"Bell nonlocality is one of the most striking discoveries triggered by quantum theory.” That’s what it says on the back cover of Bell Nonlocality, a new graduate text by CQT Principal Investigator Valerio Scarani published on 13 August by Oxford University Press.
John Bell was a physicist who in 1964 showed that quantum predictions are not compatible with the idea that measurement results are predetermined. The proof goes through a form of 'nonlocality': when measurements are made on two systems in a joint quantum state, the results for each system are individually random, but looked at together, they show correlations that are classically explainable only through communication.

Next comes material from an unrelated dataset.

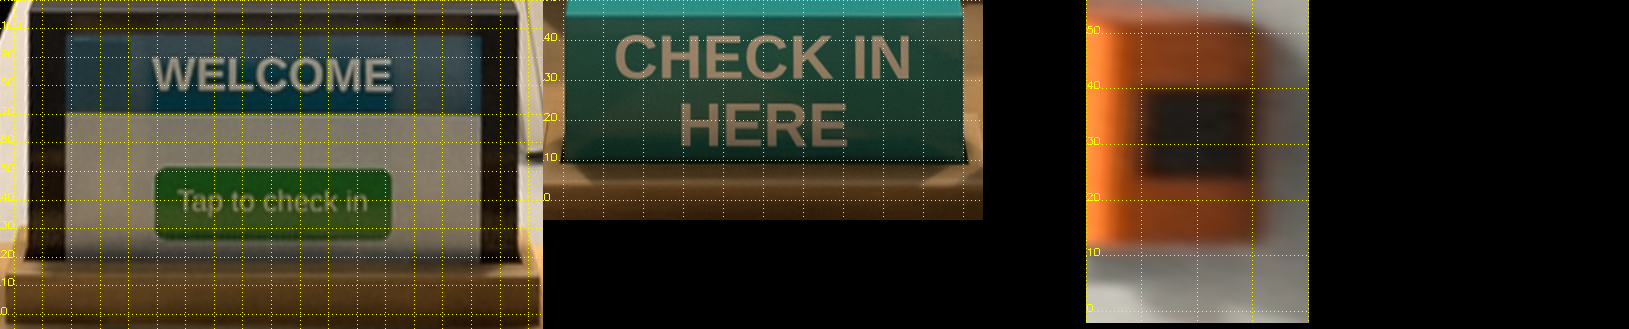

Only, there is no possibility for communication between those systems either.
"As Valerio describes it in the epilogue of his book, “a description of those individual events won’t fit in the space-time setting we are familiar with”. Famously, the orthodox interpretation of quantum theory avoids the problem by declaring that individual events are unspeakable and that physics describes only the statistics.
The book gives a logical introduction to the topic, which has evolved in recent years from fundamental science to applications in the ‘device-independent’ certification of quantum technologies. Valerio began writing the book in 2017, when, he said, it seemed the field had matured to the point where such a textbook could be useful and remain current.
The first part of the 240-page book introduces the core ideas, the second part considers the applied side of nonlocality, and the third part explores the consequences of nonlocality for the foundations of physics. Further historical and technical notes are collected in Appendices. The book also includes exercises.
In drafting the text, Valerio sought feedback from colleagues on early versions. In 2018, he also taught a graduate module in the National University of Singapore using the book draft. “Between the teaching and the feedback from the students, it really improved”, he says. He thanks these students along with his group members and collaborators in the book’s acknowledgments.
The book carries endorsements from CQT Director Artur Ekert and Antonio Acin from The Institute of Photonic Sciences in Barcelona, Spain. Artur says of Valerio’s work that “His lucid exploration of Bell nonlocality guides the reader through some of the most puzzling features of quantum theory and beyond, striking a nice balance between mathematical precision and accessibility.”
A quote introduces each book chapter. Among the quotes Valerio chose is one from the web comic XKCD by Randall Munroe. He posited Bell’s Second Theorem: Misunderstandings of Bell’s Theorem happen so fast that they violate locality (see the cartoon here). Taking the time to read Valerio's textbook may prevent that.